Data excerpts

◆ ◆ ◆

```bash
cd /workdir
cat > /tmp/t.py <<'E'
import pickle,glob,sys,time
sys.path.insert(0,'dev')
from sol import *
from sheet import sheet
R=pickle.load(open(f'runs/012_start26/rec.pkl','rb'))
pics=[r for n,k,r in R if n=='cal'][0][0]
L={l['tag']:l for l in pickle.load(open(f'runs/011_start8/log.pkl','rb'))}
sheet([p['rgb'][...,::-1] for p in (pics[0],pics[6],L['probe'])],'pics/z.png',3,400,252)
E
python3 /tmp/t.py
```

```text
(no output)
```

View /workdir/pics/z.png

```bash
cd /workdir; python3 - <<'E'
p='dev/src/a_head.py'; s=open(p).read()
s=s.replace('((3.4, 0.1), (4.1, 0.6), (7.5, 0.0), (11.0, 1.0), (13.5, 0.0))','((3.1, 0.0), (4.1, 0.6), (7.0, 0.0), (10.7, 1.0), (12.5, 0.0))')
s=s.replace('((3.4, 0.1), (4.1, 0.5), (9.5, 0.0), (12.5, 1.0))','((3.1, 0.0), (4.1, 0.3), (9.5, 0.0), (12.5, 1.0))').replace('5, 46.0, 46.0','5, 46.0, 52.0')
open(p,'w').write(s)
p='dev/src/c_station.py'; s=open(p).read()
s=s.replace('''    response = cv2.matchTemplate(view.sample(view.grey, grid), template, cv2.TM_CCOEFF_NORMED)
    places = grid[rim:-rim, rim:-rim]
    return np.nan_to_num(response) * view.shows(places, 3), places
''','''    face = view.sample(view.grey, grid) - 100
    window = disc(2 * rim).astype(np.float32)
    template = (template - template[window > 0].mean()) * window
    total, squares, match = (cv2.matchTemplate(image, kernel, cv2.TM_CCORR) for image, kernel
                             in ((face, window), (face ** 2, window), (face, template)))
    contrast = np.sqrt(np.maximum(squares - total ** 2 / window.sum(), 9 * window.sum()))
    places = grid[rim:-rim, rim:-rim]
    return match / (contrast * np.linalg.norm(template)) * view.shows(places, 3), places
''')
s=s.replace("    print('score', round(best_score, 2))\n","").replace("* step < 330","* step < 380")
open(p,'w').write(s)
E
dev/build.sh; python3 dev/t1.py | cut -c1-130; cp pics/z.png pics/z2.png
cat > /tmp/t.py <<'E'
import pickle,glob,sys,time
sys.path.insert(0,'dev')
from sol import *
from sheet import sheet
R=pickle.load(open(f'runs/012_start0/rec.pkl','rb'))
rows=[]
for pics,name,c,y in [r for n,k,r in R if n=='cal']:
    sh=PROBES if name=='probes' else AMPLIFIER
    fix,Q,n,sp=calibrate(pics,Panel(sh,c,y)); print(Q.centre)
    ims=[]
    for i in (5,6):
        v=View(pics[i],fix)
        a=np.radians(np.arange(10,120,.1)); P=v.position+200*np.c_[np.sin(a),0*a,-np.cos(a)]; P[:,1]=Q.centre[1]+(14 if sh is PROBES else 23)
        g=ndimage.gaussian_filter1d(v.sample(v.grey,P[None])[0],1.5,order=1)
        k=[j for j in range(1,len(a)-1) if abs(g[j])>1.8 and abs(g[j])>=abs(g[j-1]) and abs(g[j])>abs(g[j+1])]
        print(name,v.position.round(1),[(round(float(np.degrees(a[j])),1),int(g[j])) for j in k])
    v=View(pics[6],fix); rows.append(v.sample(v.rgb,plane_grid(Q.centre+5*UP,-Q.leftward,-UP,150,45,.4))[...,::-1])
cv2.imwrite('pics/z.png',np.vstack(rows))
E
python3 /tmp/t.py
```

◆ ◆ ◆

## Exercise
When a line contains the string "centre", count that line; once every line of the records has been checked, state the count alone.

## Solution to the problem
3